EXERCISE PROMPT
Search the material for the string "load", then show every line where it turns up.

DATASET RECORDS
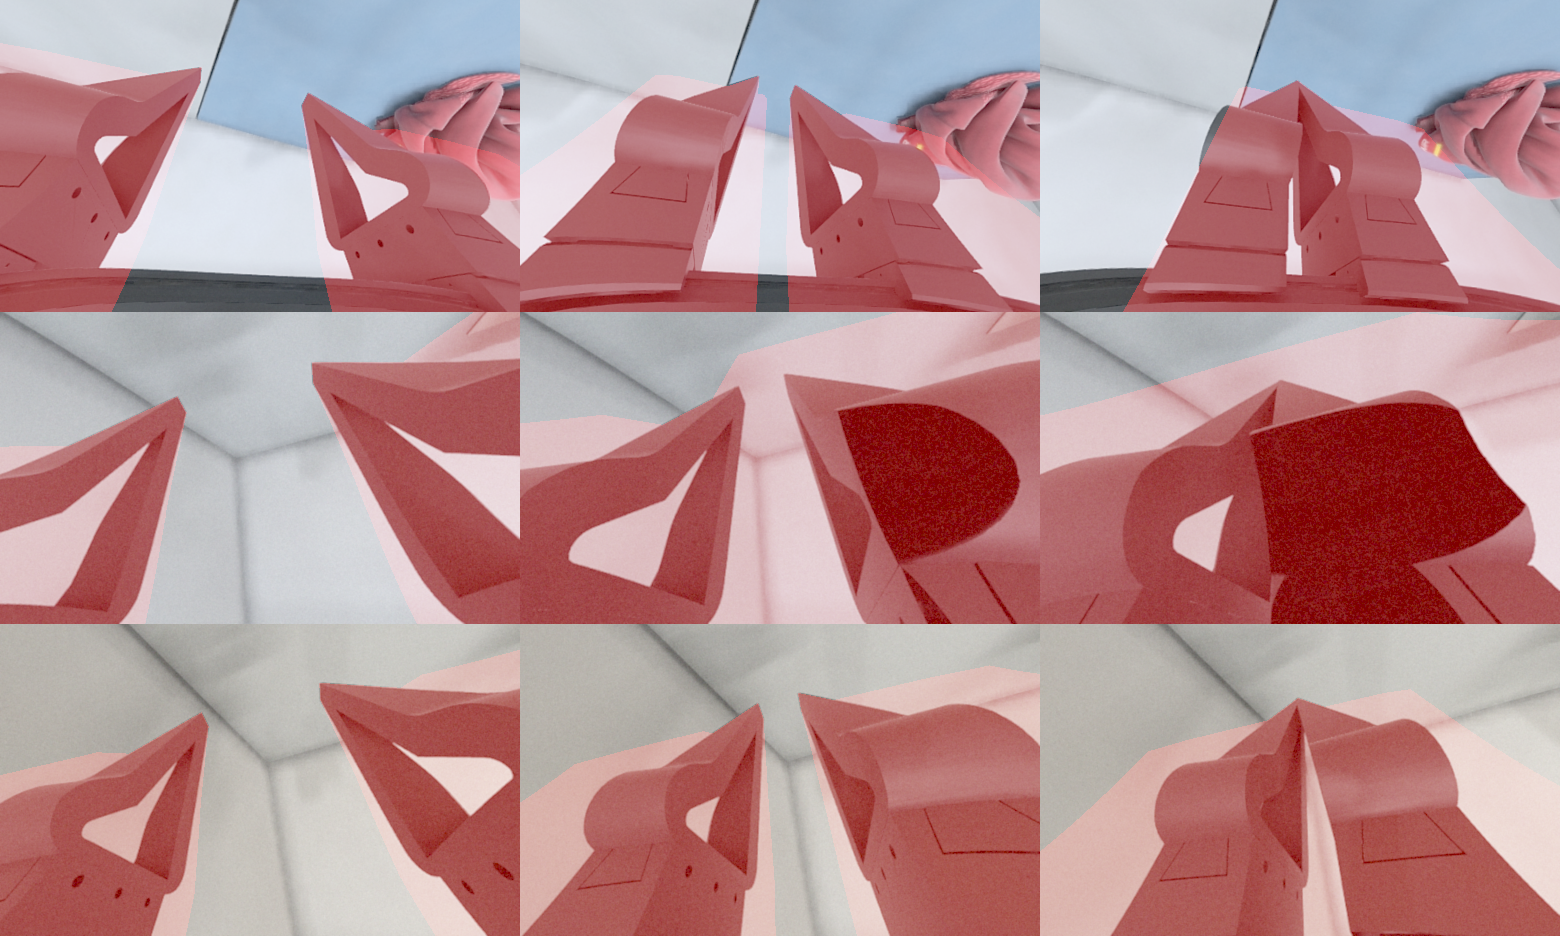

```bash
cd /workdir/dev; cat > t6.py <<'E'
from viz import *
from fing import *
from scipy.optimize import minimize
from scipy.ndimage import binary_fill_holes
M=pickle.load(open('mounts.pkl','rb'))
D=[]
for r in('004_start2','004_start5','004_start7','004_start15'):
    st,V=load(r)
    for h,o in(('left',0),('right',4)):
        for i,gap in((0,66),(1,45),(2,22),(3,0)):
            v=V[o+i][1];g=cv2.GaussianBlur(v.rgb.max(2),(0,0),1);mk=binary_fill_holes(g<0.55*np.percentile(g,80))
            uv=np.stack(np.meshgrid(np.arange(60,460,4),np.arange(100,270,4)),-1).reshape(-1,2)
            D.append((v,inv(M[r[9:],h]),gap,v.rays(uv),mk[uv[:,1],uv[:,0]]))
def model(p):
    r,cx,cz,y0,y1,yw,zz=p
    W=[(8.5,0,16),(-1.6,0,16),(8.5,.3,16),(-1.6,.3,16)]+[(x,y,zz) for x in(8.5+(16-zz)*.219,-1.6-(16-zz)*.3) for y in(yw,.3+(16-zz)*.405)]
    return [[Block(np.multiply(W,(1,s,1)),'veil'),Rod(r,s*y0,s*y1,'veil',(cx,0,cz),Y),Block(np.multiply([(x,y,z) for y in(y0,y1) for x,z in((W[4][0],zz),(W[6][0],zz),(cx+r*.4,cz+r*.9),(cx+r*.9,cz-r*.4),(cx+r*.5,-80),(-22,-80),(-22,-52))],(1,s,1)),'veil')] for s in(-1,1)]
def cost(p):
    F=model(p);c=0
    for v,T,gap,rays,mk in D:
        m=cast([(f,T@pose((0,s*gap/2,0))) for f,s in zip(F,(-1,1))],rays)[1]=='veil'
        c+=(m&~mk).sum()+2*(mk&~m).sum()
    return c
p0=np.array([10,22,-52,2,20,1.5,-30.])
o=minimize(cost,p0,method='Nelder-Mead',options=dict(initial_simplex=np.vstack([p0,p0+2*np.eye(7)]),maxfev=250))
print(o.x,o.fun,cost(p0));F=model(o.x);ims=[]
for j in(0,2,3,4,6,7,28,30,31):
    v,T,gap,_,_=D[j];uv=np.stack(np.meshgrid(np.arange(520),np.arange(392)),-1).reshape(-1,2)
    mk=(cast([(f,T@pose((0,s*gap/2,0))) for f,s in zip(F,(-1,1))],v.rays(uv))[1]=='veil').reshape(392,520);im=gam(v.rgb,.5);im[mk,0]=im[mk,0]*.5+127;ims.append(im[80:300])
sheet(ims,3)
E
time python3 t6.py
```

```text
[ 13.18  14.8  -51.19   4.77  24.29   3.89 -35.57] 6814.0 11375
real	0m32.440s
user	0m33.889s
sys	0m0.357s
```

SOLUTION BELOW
M=pickle.load(open('mounts.pkl','rb'))
    st,V=load(r)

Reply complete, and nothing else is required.